Histórico de cases. Antes de fundar a Setter, boa parte do grupo de sócios formado por Judith Varandas, Bruno Geraldo Bellodi (ingressou na empresa em 2016 e entrou no quadro societário neste ano), Felipe Camargo, Flavia Pareto Conrado e Roberta de Alcantara Machado Sturaro trabalhou junto na Pátria Investimentos. Entre as primeiras investidas da gestora estava a Dasa, com alavancas de crescimento tanto via orgânica, com abertura de unidades, quanto por meio de aquisições. Após estudo de viabilidade, foram executadas 24 aquisições de laboratórios e hospitais, até a empresa fazer seu IPO, em 2004, sendo a primeira empresa de medicina diagnóstica listada na bolsa brasileira. “Quando o Pátria entrou [em 1999], faturava R$ 60 milhões, com 18 unidades em São Paulo. Quando saiu [em 2009], faturava R$ 1,5 bilhão, com 700 unidades no Brasil”, disse Judith, que fez parte do planejamento, da gestão e da execução do projeto.

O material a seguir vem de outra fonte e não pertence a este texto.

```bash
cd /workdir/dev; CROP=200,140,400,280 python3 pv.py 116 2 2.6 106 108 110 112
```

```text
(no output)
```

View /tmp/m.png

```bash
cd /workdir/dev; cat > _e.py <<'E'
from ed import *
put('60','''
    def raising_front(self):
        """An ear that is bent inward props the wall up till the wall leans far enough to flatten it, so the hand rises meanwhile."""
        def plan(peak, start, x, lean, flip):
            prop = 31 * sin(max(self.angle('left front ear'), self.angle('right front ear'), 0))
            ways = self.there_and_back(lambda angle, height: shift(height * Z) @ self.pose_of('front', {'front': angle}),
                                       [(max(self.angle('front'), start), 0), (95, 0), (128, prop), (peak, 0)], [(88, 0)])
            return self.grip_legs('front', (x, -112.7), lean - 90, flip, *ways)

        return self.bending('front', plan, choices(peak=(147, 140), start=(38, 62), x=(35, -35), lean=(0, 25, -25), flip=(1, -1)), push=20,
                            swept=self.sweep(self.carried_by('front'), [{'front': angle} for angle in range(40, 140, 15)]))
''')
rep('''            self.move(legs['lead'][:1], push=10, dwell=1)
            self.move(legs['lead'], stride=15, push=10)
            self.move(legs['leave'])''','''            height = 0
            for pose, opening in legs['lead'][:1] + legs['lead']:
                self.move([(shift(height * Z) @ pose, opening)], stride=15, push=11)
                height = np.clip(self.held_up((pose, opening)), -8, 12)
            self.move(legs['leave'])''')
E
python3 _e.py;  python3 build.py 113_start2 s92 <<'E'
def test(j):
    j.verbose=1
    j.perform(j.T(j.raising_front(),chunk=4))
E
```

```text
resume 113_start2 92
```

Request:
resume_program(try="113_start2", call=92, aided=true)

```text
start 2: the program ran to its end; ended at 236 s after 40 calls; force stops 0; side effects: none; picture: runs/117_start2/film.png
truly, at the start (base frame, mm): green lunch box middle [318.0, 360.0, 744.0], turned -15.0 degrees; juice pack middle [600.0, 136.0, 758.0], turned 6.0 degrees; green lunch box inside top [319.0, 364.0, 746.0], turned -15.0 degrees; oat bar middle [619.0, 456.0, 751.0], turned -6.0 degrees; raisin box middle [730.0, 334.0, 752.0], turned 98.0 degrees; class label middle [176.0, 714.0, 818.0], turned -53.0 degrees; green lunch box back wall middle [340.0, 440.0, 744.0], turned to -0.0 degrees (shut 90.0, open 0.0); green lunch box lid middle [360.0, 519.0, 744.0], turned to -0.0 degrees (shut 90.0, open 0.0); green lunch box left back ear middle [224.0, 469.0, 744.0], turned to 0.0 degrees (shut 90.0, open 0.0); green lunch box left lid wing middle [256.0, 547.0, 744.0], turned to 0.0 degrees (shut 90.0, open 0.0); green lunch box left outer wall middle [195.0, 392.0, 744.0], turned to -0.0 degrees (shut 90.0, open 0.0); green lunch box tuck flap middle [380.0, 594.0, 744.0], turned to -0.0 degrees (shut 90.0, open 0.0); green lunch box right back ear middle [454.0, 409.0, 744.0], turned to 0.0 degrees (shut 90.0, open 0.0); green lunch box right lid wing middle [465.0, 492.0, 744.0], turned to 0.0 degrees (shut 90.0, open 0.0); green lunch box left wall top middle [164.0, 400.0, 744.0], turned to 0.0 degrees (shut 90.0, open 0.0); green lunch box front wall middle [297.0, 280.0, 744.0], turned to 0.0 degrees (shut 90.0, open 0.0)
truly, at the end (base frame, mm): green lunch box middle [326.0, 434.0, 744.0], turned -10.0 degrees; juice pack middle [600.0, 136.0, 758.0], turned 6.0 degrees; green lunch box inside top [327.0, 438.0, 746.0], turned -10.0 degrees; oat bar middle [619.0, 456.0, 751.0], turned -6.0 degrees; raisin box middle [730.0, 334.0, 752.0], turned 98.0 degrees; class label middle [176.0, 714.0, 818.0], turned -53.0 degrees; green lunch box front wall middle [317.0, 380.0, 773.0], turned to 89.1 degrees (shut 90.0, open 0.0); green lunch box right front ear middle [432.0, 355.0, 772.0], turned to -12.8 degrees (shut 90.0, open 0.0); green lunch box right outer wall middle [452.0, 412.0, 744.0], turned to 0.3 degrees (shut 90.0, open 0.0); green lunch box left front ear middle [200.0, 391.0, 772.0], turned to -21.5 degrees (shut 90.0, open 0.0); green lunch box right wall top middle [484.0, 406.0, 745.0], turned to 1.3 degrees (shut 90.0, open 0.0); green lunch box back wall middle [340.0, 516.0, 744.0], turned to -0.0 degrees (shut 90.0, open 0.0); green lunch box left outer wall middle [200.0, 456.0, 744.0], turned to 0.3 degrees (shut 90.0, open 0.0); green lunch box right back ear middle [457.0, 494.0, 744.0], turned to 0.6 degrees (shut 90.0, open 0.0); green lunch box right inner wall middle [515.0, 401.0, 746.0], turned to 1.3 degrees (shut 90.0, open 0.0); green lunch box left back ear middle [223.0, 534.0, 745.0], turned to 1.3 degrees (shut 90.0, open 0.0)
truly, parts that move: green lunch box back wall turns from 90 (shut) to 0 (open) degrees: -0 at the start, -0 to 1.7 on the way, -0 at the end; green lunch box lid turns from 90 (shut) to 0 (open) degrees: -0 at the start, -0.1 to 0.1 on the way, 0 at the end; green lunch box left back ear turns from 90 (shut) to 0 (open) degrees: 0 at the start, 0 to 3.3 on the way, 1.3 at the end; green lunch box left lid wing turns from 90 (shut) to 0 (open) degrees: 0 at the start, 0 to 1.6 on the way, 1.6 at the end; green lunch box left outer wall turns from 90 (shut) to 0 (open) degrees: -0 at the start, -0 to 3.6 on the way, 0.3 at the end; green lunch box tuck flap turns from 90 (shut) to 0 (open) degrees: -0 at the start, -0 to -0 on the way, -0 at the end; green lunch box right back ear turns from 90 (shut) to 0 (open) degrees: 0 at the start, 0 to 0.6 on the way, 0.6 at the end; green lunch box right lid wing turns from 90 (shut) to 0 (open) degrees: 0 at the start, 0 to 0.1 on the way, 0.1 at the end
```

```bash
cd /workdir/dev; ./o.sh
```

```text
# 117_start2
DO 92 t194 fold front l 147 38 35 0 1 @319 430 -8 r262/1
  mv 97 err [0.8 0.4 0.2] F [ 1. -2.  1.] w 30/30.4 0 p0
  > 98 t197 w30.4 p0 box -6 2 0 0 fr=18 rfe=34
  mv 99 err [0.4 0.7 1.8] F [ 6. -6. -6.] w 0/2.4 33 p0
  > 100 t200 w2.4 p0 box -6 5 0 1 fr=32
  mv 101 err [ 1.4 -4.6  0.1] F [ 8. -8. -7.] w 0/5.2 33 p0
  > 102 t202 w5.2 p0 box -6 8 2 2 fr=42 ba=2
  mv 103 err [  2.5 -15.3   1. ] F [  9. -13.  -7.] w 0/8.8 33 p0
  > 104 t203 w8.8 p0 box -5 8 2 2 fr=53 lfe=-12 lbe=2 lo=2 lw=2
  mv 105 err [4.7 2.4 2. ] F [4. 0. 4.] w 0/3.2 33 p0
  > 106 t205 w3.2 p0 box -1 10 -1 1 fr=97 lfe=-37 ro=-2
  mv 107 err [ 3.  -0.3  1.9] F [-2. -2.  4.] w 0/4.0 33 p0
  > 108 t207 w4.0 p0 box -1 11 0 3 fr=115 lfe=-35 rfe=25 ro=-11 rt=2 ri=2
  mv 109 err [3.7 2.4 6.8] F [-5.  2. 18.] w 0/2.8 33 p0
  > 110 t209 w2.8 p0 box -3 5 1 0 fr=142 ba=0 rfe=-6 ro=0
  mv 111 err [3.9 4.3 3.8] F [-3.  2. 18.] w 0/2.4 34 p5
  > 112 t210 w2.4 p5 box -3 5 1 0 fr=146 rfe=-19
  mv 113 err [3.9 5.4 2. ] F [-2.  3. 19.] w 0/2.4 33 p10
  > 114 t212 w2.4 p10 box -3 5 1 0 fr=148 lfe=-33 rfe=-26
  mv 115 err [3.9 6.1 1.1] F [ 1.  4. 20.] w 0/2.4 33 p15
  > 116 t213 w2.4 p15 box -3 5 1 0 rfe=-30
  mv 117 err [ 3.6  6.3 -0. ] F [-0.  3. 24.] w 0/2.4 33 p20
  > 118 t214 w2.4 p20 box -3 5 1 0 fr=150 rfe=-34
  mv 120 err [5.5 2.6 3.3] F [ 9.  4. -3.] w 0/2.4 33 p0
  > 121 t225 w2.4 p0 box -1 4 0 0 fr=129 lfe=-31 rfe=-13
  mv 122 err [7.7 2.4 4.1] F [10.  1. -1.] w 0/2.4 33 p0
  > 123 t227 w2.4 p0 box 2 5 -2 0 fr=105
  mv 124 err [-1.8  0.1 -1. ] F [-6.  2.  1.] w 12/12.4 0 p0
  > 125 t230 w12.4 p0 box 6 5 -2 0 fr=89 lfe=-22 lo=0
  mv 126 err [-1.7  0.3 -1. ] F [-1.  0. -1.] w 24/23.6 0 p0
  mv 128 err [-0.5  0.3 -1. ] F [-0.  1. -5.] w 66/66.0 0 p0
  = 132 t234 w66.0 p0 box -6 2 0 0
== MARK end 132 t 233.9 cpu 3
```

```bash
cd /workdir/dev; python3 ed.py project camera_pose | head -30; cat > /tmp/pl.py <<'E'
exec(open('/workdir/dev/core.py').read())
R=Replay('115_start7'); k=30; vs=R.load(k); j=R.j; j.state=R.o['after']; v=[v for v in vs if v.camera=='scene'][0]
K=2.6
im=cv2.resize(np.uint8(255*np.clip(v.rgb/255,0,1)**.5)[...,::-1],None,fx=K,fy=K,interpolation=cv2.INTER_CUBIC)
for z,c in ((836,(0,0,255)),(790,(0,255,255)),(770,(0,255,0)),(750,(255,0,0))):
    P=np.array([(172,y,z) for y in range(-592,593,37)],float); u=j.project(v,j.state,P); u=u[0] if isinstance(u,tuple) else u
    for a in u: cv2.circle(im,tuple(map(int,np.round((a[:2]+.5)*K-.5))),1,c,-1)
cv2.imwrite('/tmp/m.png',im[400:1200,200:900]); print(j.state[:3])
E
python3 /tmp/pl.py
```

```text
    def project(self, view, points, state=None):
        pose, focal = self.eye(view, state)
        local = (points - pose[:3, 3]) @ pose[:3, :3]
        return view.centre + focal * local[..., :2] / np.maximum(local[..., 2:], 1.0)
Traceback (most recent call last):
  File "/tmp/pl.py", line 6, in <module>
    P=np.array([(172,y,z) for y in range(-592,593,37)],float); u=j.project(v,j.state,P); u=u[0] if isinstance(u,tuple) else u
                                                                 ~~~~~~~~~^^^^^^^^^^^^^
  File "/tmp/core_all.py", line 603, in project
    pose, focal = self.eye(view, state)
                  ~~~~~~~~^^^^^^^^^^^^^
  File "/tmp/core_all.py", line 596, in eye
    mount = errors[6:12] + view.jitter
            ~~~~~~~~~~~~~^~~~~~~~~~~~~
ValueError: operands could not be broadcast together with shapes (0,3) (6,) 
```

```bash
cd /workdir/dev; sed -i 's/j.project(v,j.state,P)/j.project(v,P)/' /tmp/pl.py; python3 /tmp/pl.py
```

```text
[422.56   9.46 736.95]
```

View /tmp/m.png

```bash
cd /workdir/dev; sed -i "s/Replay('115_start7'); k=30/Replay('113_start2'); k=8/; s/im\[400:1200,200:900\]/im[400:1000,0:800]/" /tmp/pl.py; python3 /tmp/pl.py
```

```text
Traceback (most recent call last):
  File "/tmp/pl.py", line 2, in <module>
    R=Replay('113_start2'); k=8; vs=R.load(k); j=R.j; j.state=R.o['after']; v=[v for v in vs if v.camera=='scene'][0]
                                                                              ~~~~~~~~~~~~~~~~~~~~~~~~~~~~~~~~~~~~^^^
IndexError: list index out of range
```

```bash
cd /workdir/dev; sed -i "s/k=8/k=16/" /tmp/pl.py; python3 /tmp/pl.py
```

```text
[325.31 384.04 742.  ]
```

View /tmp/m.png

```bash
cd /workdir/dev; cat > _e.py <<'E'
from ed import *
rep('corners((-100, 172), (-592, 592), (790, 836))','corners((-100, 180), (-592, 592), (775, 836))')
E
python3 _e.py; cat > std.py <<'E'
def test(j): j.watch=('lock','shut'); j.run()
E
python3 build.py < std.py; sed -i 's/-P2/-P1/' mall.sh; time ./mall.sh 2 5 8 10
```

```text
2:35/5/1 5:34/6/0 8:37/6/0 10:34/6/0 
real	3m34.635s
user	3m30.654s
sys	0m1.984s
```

Essa experiência foi decisiva para o início da Setter, a partir de 2008, quando a saúde foi a propulsora dos negócios da empresa. Uma das transações mais relevantes foi a venda da Intermédica para o fundo americano Bain Capital, que adquiriu 100% da operadora sem sequer ter um time no Brasil. Após a conclusão da negociação, a Setter ficou na cadeira de CEO provisoriamente por um período de seis meses, inclusive. A boutique seguiu com os investidores nos projetos estratégicos, financeiros e de criação de valor, ao mesmo tempo em que realizava 27 aquisições. Já como Grupo NotreDame Intermédica, houve a fusão com a Hapvida, e a Setter participou do início da integração.
Outro importante case de atuação da Setter foi a entrada na gestão do Cettro – Centro de Câncer de Brasília. “Fizemos o valuation e havia um pipeline de novos negócios. Colocamos em prática e dobramos o valor de mercado em quatro anos”, afirmou Judith. A empresa foi vendida para a gestora de private equity Alothon Group. “Seguimos no projeto e fizemos 11 aquisições de clínicas, de Porto Alegre a Manaus, em três anos.” Atualmente, as iniciativas de saúde representam 25% do faturamento da Setter.
Questões essenciais
O mercado de M&A na saúde está desacelerando?
Segundo Judith Varandas, sócia da Setter, o mercado de fusões e aquisições na saúde passa por um período de maior seletividade após grandes operações realizadas nos últimos anos, mas pode voltar a ganhar força a partir de 2027.
Quais setores da saúde são considerados atraentes para M&A?
Segundo Judith Varandas, saúde mental e fertilização e reprodução humana estão entre os segmentos que apresentam oportunidades. Ela também cita wellness e longevidade como categorias com potencial.
Por que saúde mental e fertilização atraem investidores?
Segundo a executiva, o mercado de fertilização é pulverizado e passa por um processo de consolidação, com grupos maiores adquirindo clínicas menores. A saúde mental também aparece entre os segmentos com oportunidades de consolidação.